2024 – QUESTION 13 Effects of Indirect Intervention Suppose that the government of Chile reduces one of its key interest

Question – 2024

QUESTION 13

Effects of Indirect Intervention Suppose that the government of Chile reduces one of its key interest rates. The values of several other Latin American currencies are expected to change substantially against the Chilean peso in response to the news.

a. Explain why other Latin American currencies could be affected by a cut in Chile’s interest rates.

b. How would the central banks of other Latin American countries be likely to adjust their interest rates? How would the currencies of these countries respond to the central bank intervention?

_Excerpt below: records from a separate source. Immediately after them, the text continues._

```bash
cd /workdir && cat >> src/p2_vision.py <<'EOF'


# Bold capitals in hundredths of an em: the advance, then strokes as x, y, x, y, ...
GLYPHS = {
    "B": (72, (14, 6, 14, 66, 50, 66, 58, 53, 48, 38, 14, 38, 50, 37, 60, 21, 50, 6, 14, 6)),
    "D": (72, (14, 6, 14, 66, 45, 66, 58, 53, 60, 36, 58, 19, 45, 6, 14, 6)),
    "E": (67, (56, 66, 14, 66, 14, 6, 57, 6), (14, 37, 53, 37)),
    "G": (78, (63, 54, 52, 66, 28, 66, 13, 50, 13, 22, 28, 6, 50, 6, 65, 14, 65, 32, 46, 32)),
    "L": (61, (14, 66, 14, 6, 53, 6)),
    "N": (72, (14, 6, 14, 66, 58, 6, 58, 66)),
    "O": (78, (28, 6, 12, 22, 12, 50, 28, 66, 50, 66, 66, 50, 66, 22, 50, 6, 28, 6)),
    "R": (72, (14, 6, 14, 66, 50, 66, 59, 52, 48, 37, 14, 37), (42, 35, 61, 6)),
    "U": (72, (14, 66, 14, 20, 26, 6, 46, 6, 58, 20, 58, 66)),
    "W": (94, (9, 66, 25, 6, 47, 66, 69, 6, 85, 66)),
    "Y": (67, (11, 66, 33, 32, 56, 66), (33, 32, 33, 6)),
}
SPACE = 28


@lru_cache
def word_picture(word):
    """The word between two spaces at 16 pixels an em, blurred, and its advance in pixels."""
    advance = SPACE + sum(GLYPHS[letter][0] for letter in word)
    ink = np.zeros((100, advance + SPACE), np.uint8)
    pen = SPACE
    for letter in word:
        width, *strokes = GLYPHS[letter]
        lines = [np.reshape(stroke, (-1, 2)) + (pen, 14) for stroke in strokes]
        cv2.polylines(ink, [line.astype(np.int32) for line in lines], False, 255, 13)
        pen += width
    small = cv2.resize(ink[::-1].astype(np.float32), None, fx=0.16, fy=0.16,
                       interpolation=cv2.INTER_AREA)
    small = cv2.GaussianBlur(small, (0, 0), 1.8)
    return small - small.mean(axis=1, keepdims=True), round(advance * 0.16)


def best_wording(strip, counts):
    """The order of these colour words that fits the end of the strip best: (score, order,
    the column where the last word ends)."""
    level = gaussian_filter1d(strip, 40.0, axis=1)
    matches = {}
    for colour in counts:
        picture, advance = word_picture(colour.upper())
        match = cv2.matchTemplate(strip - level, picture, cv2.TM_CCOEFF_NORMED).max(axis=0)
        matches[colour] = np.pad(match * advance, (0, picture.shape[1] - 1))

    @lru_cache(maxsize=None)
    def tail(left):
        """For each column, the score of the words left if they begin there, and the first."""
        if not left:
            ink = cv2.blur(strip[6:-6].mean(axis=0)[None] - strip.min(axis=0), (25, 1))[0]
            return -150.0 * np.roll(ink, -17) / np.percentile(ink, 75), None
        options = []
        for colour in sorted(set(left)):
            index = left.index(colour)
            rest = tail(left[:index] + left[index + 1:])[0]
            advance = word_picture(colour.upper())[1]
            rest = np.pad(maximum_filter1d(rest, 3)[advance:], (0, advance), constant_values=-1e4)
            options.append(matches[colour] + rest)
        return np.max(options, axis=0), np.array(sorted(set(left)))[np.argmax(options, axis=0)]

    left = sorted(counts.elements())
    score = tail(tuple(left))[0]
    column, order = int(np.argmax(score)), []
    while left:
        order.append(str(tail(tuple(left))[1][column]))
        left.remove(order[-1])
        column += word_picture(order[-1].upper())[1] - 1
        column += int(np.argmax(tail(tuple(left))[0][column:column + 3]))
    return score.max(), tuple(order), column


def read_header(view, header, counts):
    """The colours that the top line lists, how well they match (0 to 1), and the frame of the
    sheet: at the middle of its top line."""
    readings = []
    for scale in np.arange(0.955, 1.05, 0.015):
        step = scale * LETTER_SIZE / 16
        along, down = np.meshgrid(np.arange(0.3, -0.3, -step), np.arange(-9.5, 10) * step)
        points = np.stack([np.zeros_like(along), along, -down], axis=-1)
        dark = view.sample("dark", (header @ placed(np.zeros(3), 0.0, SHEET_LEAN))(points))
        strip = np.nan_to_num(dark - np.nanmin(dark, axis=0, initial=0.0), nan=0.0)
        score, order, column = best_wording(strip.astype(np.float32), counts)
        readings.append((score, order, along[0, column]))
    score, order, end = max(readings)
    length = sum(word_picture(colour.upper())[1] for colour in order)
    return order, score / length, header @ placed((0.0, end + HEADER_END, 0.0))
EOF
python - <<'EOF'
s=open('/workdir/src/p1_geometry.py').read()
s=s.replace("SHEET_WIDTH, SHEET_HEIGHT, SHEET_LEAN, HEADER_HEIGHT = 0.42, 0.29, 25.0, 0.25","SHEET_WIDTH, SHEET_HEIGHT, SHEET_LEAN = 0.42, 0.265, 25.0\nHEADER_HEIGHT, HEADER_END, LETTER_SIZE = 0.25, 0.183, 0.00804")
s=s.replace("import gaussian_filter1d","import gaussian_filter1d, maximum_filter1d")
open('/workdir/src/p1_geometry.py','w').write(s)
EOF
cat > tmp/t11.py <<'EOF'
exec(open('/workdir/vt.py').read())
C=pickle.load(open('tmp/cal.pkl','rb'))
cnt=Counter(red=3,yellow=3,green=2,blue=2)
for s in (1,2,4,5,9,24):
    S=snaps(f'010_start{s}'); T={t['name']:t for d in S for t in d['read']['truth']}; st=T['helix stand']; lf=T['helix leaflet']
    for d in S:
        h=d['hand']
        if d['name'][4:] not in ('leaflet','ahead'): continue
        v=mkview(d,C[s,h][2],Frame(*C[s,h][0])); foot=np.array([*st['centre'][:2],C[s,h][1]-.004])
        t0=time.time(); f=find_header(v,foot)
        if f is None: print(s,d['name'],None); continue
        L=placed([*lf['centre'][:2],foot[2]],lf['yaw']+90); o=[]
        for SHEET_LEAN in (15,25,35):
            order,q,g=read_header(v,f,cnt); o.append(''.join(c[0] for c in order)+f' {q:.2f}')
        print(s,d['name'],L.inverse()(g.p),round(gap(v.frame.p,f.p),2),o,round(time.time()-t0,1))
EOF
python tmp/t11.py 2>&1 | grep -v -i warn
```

c. How would a U.S. firm that exports products to Latin American countries be affected by the central bank intervention? (Assume the exports are denominated in the corresponding Latin American currency for each country.)

 

QUESTION 18

Intervention Effects on Corporate Performance Assume you have a subsidiary in Australia. The subsidiary sells mobile homes to local consumers in Australia, who buy the homes using mostly borrowed funds from local banks. Your subsidiary purchases all of its materials from Hong Kong. The Hong Kong dollar is tied to the U.S. dollar. Your subsidiary borrowed funds from the U.S. parent, and must pay the parent $100,000 in interest each month. Australia has just raised its interest rate in order to boost the value of its currency (Australian dollar, A$). The Australian dollar appreciates against the U.S. dollar as a result. Explain whether these actions would increase, reduce, or have no effect on:

a. The volume of your subsidiary’s sales in Australia (measured in A$).

b. The cost to your subsidiary of purchasing materials (measured in A$).

c. The cost to your subsidiary of making the interest payments to the U.S. parent (measured in A$). Briefly explain each answer.

 

QUESTION 7

Covered Interest Arbitrage Assume the following information:

Spot rate of Mexican peso                      $.100

180-day forward rate of Mexican peso  $.098

180-day Mexican interest rate                  6%

180-day U.S. interest rate                         5%

Given this information, is covered interest arbitrage worthwhile for Mexican investors who have pesos to invest? Explain your answer.

 

QUESTION 32

Triangular Arbitrage You go to a bank and are given these quotes:

You can buy a euro for 14 pesos. The bank will pay you 13 pesos for a euro. You can buy a U.S. dollar for .9 euros. The bank will pay you .8 euros for a U.S. dollar. You can buy a U.S. dollar for 10 pesos. The bank will pay you 9 pesos for a U.S. dollar.

You have $1,000. Can you use triangular arbitrage to generate a profit? If so, explain the order of the trans- actions that you would execute and the profit that you would earn. If you cannot earn a profit from triangular arbitrage, explain why.